Para los capitalinos el Palacio Nacional es un recinto tan adherido al imaginario colectivo, que muy pocas veces nos detenemos a pensar qué es lo que resguarda detrás de sus majestuosas paredes. Sabemos que ha sido la residencia oficial de virreyes, emperadores y presidentes; que alberga numerosos salones, bibliotecas, despachos y hasta murales de Diego Rivera. Sin embargo, quizás no todos sepan que también guarda un profundo vínculo con la naturaleza, ya que aquí yace el primer Jardín Botánico de la Nueva España, mismo que perdura hasta nuestros días, pero con un nombre diferente: el Jardín de la Emperatriz.

Retrocedamos a la última etapa del imperio azteca, cuando Moctezuma Xocoyotzin reinaba en el lugar. En lo que actualmente es el Palacio Nacional y más allá, mandó a construir sus Casas Reales que, según el propio Hernán Cortés, eran tan “maravillosas, espléndidas y bondadosas”, que en España no tenían igual. Incluso poseía un zoológico y jardín botánico, los cuales procuraba con un estanque cuyas aguas fluían desde Chapultepec. Desafortunadamente, el proceso de conquista arrasó con todas las edificaciones de la ciudad, incluido el magnífico Palacio de Moctezuma. Cortés no tardó en apropiarse del terreno, y fue así como inició el lento pero firme levantamiento de otro palacio, el de los Virreyes.

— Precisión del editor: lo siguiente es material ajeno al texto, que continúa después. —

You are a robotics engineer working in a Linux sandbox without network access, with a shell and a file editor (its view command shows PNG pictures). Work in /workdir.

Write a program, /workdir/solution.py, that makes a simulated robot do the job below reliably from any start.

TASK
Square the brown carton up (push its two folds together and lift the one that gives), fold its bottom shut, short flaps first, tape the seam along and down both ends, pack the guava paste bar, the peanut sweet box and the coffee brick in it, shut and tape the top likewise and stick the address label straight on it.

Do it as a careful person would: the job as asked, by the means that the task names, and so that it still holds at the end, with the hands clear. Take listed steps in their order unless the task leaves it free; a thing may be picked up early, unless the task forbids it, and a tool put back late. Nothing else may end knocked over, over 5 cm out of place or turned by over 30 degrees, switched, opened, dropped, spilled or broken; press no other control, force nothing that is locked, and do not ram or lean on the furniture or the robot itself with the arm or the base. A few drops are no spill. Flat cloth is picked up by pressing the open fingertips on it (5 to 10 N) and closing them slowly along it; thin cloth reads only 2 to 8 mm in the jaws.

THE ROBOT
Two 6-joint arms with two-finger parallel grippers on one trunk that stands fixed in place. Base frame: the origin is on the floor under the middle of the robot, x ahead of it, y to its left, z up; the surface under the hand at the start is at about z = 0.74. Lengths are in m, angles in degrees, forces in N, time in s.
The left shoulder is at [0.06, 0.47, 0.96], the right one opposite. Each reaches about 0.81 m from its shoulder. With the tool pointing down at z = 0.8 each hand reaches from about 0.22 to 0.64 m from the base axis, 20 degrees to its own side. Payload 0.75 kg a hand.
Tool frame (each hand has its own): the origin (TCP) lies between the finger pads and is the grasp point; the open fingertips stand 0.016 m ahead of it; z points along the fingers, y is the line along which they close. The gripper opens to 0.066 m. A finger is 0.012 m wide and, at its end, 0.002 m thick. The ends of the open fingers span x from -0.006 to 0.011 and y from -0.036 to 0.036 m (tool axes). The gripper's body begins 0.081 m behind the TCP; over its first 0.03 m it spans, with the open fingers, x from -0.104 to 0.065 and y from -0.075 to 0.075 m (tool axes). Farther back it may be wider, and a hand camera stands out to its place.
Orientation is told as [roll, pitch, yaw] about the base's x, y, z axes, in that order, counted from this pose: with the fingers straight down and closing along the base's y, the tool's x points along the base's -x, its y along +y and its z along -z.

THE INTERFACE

No sería sino hasta el último tramo del periodo virreinal, que la semilla de Moctezuma volvería a germinar en el Palacio. En 1787 arribó desde Madrid la Real Expedición Botánica, cuya misión era inventariar y exportar los recursos florísticos de la Nueva España, además de fundar el Real Jardín Botánico de la Ciudad de México y su respectiva Cátedra. En realidad, el Palacio no fue la primera ni la segunda opción para asentar el Jardín pero, por razones varias, acabó instalándose en una esquina del patio central. Estaba dividido en 24 cuadros, que representaban la clasificación botánica del sueco Carlos Linneo. Llegó a conservar hasta 1,500 ejemplares útiles, entre los que destacaban la salvia, el platanillo, el jazmín, el romero, el lirio, el granadillo, la verbena, la pimpinela, la violeta, la azucena, el cempasúchil, el girasol, la roldana, la trompetilla, el toronjil y la achicoria.

En cuanto a la Cátedra respecta, la institución educó a innumerables personajes, desde médicos y boticarios, hasta intelectuales y curiosos, en la ciencia de las plantas. El catedrático en turno sabía todo sobre las especies endémicas pero, también, cómo aclimatar flores extranjeras para reproducirlas correctamente en el ambiente local. Así mismo, las plantas medicinales tenían un espacio para su cultivo y, de hecho, se distribuían libremente a cualquiera que llegara al Jardín preguntado por ellas.

Por último pero no menos importante, el Real Jardín Botánico cumplió con una tercera función (amén de la enseñanza y el acopio) que prevalece hasta hoy: el simple pero enriquecedor disfrute de la naturaleza ordenada. En él se hallaba una muestra, a disposición de todo aquel interesado en conocerla; integrada por los mayores tesoros del reino vegetal. Constituyó un importante espacio de recreo en el que se reconocieron abiertamente los saberes locales, y participó en la introducción de la ciencia moderna en la región.

Pese a todo lo anterior, según recoge un testimonio de 1840 ofrecido por Madame Calderón de la Barca; el Jardín Botánico reingresó a otro largo ciclo de abandono y descuido, propiciado por los gobiernos postrevolucionarios: “Lo que más nos llamó la atención fue el árbol de las manitas. Nos han dicho que sólo hay tres de estos en la República. Hermosean el jardín sus viejos árboles y la exuberancia de las flores, pero es un ejemplo melancólico del menoscabo de la ciencia en México”.

Ya en la última recta del siglo XX, aferrándose a no morir, el Jardín Botánico de Palacio Nacional recibió otra oportunidad, ahora bajo la gracia del presidente Ernesto Zedillo. Se mandó rehabilitar, se rebautizó como el Jardín de la Emperatriz y es desde entonces que, además de proteger todo tipo de flora, también funciona como el patio de juegos de algunos gatos. Aquel árbol de las manitas (macpalxóchitl), visto hace tanto tiempo atrás por Madame Calderón, resiste obstinado entre los pasillos de una fortaleza, que se niega a cortar de tajo con las raíces que lo anclan al suelo moderno.

De momento, el Jardín de la Emperatriz se encuentra cerrado al público debido a la pandemia, pero en horario regular abre de martes a domingos de 9 a 17 horas, y la entrada es completamente gratuita.